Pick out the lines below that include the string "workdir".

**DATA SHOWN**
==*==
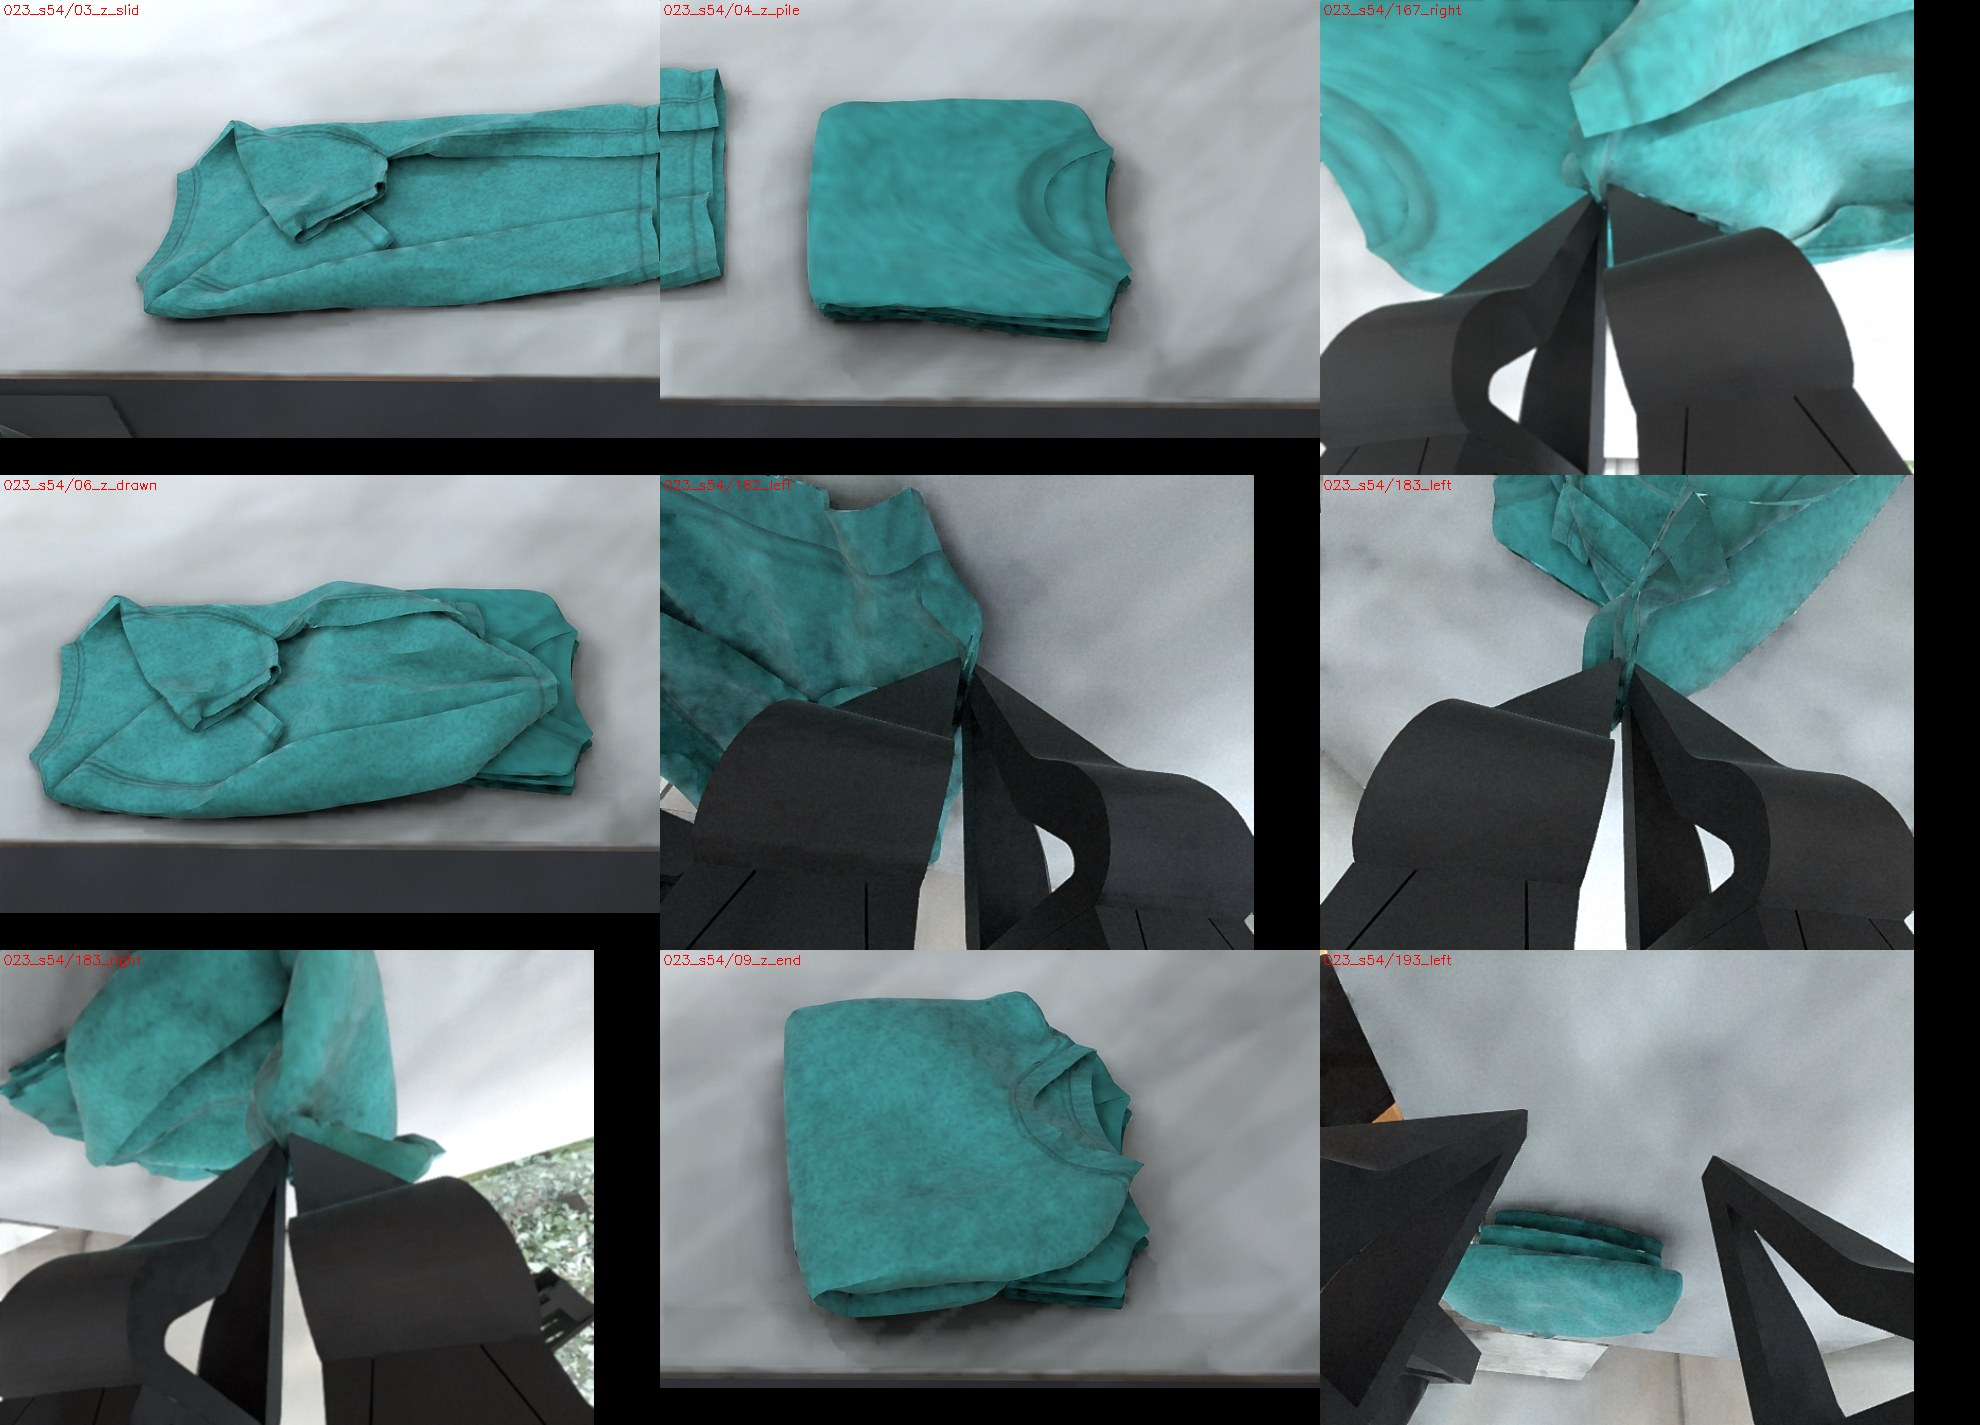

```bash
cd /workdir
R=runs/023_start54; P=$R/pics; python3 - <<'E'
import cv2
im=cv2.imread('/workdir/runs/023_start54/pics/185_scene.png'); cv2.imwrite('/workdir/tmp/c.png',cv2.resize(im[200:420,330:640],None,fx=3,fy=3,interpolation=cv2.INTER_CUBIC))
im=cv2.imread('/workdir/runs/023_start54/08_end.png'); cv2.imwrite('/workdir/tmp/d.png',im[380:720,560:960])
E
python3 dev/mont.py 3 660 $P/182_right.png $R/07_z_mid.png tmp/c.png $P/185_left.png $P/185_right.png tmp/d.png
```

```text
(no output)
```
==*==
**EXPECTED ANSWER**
cd /workdir
im=cv2.imread('/workdir/runs/023_start54/pics/185_scene.png'); cv2.imwrite('/workdir/tmp/c.png',cv2.resize(im[200:420,330:640],None,fx=3,fy=3,interpolation=cv2.INTER_CUBIC))
im=cv2.imread('/workdir/runs/023_start54/08_end.png'); cv2.imwrite('/workdir/tmp/d.png',im[380:720,560:960])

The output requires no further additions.